Bases de conocimiento

Y dentro de este tipo, dos clases reconocibles.

Enciclopedias y referencias

referencias y recursos

Tenemos a nuestra disposición multitud de recursos donde buscar.

Sin duda alguna, el ejemplo que todos tenemos en mente de este tipo de webs es Wikipedia, una enciclopedia creada de manera completamente colaborativa, con un auténtico ejército de editores voluntarios convencidos del proyecto que ayudan a mantener y que defienden con celo mediante unas reglas de uso estrictas y que posibilitan la calidad actual de la gran mayoría de sus artículos.

Existen muchísimas webs mantenidas por instituciones, editores profesionales y/o voluntarios que son auténticas bases de conocimiento: Stanford Encyclopedia of Philosophy, Internet Encyclopedia of Philosophy, Biblioteca Virtual Miguel de Cervantes, RAE, etc.

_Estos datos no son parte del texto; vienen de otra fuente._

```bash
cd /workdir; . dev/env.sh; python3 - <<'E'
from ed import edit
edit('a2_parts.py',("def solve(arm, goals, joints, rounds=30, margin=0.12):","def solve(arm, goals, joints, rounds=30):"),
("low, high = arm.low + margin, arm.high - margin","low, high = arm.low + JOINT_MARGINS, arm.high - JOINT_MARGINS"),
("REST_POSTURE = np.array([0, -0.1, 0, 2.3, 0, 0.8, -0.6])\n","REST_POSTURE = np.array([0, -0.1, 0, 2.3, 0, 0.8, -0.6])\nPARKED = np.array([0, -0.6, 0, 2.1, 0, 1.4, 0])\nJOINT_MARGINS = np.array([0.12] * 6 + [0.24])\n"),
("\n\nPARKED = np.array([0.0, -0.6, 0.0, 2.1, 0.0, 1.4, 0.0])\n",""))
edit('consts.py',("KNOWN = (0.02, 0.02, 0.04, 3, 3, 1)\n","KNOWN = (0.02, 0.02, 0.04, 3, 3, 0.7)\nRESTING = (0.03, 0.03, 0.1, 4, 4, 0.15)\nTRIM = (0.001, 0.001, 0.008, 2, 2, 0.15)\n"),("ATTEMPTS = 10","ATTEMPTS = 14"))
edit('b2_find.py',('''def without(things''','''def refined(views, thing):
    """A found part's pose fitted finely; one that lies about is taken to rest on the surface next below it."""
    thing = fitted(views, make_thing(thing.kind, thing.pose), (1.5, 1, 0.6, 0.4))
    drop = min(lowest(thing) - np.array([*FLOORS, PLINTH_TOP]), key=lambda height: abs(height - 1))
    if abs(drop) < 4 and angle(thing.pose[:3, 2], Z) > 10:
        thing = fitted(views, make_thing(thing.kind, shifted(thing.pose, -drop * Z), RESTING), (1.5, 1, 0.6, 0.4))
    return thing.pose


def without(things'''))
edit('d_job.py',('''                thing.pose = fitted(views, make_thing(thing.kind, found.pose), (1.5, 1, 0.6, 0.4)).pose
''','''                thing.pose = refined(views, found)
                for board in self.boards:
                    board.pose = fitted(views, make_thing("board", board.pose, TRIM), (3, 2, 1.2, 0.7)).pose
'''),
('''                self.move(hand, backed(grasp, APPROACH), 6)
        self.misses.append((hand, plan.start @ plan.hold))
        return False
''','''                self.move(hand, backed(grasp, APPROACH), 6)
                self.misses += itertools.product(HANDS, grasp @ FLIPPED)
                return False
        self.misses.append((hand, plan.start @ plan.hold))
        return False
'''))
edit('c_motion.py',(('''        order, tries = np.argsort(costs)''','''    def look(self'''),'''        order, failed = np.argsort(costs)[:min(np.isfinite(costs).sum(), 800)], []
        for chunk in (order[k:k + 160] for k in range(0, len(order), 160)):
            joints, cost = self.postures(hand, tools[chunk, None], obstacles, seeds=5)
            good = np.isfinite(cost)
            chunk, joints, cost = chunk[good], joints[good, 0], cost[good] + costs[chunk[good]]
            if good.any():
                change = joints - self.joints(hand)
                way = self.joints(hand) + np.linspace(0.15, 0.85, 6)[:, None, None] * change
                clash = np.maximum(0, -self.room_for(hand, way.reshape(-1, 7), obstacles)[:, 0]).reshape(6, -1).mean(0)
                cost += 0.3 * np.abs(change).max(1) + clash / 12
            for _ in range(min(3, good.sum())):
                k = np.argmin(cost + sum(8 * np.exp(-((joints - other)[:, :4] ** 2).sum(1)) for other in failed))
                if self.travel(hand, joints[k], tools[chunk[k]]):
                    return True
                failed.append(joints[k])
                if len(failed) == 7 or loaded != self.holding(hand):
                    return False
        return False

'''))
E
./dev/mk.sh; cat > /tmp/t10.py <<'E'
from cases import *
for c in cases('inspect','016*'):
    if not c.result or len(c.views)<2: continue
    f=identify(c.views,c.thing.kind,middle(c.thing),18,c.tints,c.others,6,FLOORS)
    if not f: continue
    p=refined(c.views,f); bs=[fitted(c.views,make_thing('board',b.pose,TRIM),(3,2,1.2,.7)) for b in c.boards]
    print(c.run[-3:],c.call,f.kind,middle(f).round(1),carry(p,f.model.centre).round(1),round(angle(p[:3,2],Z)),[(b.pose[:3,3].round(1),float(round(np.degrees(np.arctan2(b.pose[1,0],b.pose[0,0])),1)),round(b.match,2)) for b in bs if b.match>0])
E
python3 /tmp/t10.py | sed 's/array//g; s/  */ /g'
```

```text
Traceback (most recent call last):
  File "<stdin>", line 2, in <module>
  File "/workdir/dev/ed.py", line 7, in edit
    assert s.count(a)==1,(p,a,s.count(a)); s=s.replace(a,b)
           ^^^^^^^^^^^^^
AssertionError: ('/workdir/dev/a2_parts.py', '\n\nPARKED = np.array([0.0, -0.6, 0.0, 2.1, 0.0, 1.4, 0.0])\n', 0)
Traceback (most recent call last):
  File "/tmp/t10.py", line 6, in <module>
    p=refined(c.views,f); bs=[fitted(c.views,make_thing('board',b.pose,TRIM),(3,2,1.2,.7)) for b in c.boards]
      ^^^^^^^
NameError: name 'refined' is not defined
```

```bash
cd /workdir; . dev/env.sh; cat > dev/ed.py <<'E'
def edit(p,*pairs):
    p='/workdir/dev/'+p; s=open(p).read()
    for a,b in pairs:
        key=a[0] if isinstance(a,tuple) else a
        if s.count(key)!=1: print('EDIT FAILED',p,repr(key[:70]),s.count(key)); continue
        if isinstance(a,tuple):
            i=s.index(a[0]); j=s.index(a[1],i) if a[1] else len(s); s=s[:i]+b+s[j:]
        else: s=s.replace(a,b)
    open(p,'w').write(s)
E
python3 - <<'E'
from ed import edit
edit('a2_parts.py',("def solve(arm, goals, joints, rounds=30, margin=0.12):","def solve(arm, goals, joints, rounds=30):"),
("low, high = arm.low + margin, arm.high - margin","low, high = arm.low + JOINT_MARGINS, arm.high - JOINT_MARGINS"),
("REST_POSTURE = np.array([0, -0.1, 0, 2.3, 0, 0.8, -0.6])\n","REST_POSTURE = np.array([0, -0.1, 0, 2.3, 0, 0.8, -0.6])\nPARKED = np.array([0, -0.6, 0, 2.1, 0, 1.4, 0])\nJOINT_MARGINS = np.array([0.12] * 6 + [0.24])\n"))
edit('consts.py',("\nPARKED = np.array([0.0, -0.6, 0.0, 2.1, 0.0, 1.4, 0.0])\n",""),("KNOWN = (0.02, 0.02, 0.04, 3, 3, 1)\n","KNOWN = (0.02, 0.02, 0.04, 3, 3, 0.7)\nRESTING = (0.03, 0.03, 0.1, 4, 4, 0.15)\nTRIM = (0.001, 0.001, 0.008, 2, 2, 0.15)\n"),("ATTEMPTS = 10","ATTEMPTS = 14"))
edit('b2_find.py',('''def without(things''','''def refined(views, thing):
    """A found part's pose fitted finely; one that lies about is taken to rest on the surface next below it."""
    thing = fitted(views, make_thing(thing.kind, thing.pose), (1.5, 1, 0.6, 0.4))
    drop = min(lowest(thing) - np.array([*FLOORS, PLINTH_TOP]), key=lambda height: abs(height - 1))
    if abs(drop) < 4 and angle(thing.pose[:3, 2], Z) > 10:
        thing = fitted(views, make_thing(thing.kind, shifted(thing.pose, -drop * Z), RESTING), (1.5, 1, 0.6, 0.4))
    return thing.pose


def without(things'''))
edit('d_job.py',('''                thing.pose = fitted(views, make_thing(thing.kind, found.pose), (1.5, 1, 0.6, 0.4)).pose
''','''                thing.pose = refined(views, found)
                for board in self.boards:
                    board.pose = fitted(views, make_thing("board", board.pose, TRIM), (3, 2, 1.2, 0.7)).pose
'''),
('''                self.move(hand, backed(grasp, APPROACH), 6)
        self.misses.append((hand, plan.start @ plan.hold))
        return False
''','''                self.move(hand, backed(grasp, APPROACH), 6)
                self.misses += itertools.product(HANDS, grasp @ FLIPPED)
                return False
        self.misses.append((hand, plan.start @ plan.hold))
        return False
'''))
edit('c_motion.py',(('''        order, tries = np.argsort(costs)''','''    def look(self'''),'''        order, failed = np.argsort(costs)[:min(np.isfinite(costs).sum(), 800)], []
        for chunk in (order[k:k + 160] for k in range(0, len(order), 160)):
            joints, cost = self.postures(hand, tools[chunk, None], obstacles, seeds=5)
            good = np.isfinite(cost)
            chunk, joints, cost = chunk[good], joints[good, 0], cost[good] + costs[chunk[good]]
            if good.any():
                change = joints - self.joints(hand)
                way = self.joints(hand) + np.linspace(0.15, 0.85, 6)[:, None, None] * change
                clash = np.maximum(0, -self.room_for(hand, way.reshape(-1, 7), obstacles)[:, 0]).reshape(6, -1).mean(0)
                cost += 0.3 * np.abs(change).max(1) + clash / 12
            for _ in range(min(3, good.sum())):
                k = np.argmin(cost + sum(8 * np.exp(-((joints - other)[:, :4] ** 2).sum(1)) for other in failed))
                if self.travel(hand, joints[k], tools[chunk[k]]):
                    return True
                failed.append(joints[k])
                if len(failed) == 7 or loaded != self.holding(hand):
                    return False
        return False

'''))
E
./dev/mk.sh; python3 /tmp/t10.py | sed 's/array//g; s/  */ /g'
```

Comunidades de preguntas y respuestas

Así de simple: webs en las que los usuarios hacen preguntas y otros usuarios ofrecen sus respuestas, creando una base de datos de consultas colaborativa que, en algunas ocasiones, ofrecen bastante calidad. Algunos ejemplos:

  • Quora: hasta hace poco solo en inglés pero por fin con una versión en castellano. Concebida como una red social donde los usuarios plantean preguntas a partir de las cuales se entablan -no siempre- muy interesantes debates.
  • StackOverflow: web con carácter técnico donde los propios usuarios se dan soporte entre sí para resolver sus dudas de programación, diseño web, etc. Pertenece a un portal mayor, StackExchange, que aglutina una gran cantidad de comunidades para resolver dudas sobre todo tipo de temáticas como fotografía, matemáticas, budismo, filosofía, idiomas, derecho, física, etc.
  • Yahoo! Answers: aunque últimamente se ha convertido en una fuente inagotable de anécdotas graciosas, la comunidad de preguntas y respuestas creada por Yahoo! fue uno de los primeros ejemplos de este tipo de webs.

Debemos tener en cuenta que tanto las comunidades como las webs de referencia hacen uso de motores de búsqueda que permiten encontrar fácilmente sus contenidos.

Coda final a modo de reflexión sobre la búsqueda de respuestas en la era digital

Como podemos ver, tenemos a nuestra disposición multitud de recursos en los que buscar información. Podemos resolver nuestras dudas, plantear preguntas, consultar bases de datos… la información está ahí, delante de nosotros, para que la utilicemos, no para que la consumamos sin más.

Sin embargo, a pesar de encontrar respuesta a tantas preguntas, la humanidad sigue sin resolver las cuestiones más importantes que lo han acompañado a lo largo de su existencia -o al menos no consigue ponerse de acuerdo a la hora de ofrecer una propuesta que convenza a todos sus miembros. Esto ha sido así, es así, y lo seguirá siendo durante muchísimos años más, que no nos quepa duda.

Jamás encontraremos un 42 que se postule como la gran solución a las grandes incógnitas como el sentido de la vida, el universo y todo lo demás.

Y simplemente por una sencilla razón: somos seres curiosos.